Но к тестю меня не звали. Да и не полагается показываться на глаза человеку, о котором давным-давно сказано его дочерью, что он умер. Ну, умер и умер, не ехать же проверять сей факт. А метонимический – вот он, на стрелке озера Воймега Шатурского, по-моему, района Московской области – с т е р е г ё т его от браконьеров и на случай, если пожалует богатое московское начальство – половить щук; а больше, конечно, для сапропельщиков, которые развернули здесь свою скудную деятельность по заготовке компостов и удобрений. На берегу под хорошо переплетенными корневищами здоровенных деревьев я заметил жестянку с дождевыми червями, но показалось, что я унижу самый ритуал рыбной ловли, если сейчас сооружу удочку и этих червей изужу. И потом: я уж давно, как известно внимательному читателю, постановил не рыбачить в волжских водоемах и реках. Зачем же я ехал сюда на рыбалку, спросит внимательный читатель. А кто ему сказал, что я ехал на рыбалку? Я ехал п о д п р е д л о г о м рыбалки.
Да я, может, и решился бы, будь я западным человеком, позлить этого невежу-сторожа, разложив на берегу костер и раскинув снасть, но я, увы, русский восточный человек, а на Востоке чтят родственников. Волны наскакивали на берег, как небольшие белые собаки, от катамарана веяло холодом крашеного железа, берега озера плотной каймой повсюду облегал лес, слоистые плоские тучи сползли к горизонту, как скорлупа с облупленного яйца, обнажив как раз над чашей озера аквамариновую прореху вечернего неба. Я дрог на ветру и прикидывал, что раз сегодня в Москву уже все равно не вернуться, завтра я отправлюсь странствовать и опять пешком. Имелись теплый свитер, сигареты, спички, нож, соль, несколько банок консервов, немного денег, просроченные служебные удостоверения (таскал, чтобы опознали при случае и чтобы контролеров общественного транспорта зря не дразнить), два пакетика растворимого кофе со сливками, термос с чаем, а главное – желание. А о н сидел за заподлицо врезанным окном нивелирно прямой кирпичной кладки точно в сейфе, а соседствовать, а тем более разговориться и задушевно полюбить друг друга нам не удавалось. Не удалось бы. Возможно, окажись на этом берегу за сотню лет до меня В.Г.Короленко, вы читали бы другую прозу.

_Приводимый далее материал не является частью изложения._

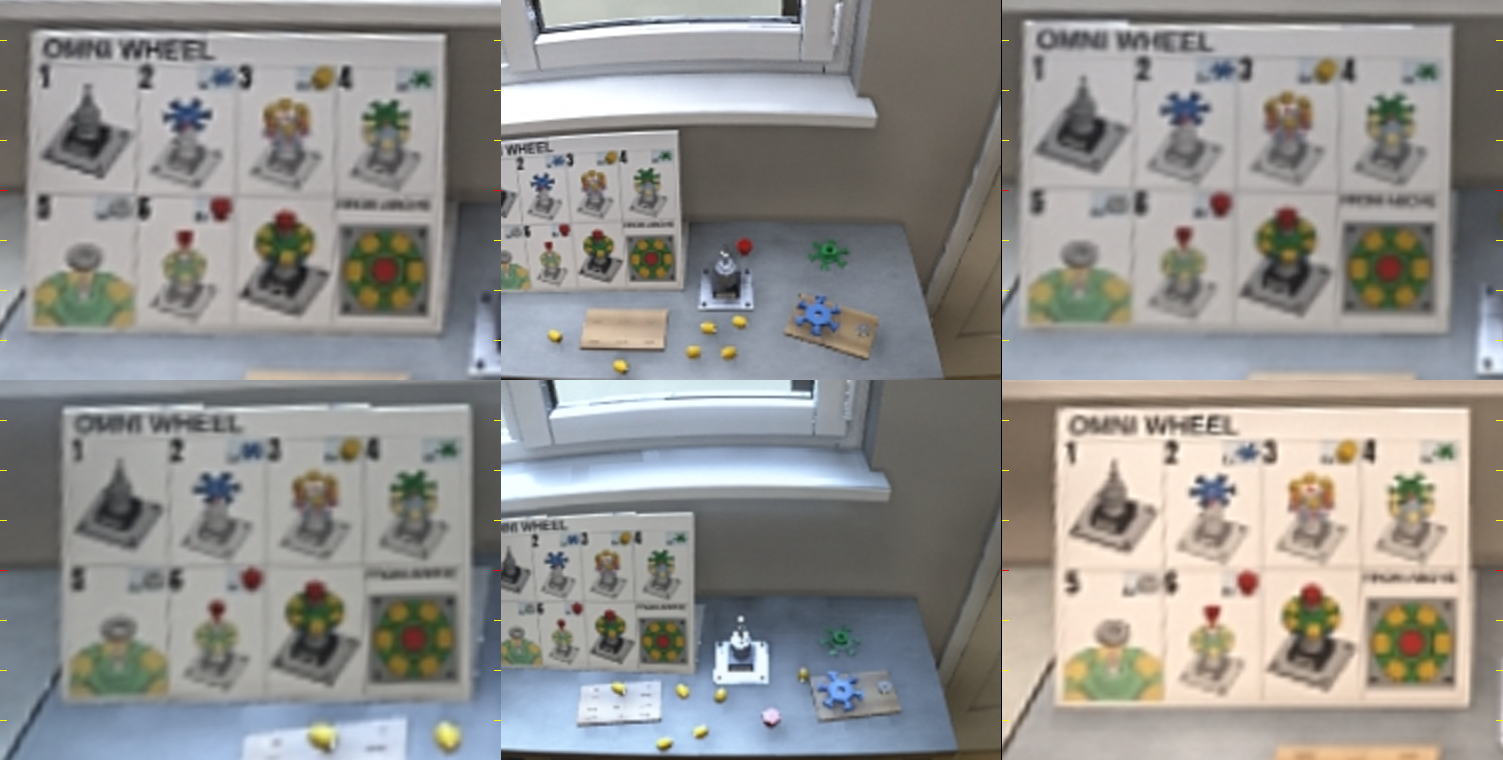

– Ну, ладно, – сказал я возвратясь. – Раз вы говорите, и к утру не уляжется, а лодки не даете, то я, пожалуй, пойду…
– Какое уляжется, с ног валит. Вы бы, сами говорите, хоть в Белозерской вышли. А то эвон куда заехали. Здесь кругом топь, без сапогов-то, – с удовольствием, что избавляется от меня, подтвердил хозяин. – А народу здесь никого не будет до понедельника.
И он равнодушно уткнулся в книгу. Я поднял рюкзак за лямки, надел его на плечи, с завистью пса, которого гонят из мясной лавки, оглядел убогую обстановку и все еще пыхтящий чайник («Так и не пригласил побаловаться чайком, скотина!»), – и вышел за порог. Но уже за порогом, еще на ступенях его жилища, я позабыл о человеке, который так быстро понял, что от меня нечем поживиться. Уже за шлагбаумом началась прежняя счастливая жизнь. Спиной к вселенской дыре, меж шпалерами кудрявых, мелкооблиственных ив и берез я возвращался прямым путем без сожалений о неудаче и без малейших представлений о том, что случится в следующую минуту.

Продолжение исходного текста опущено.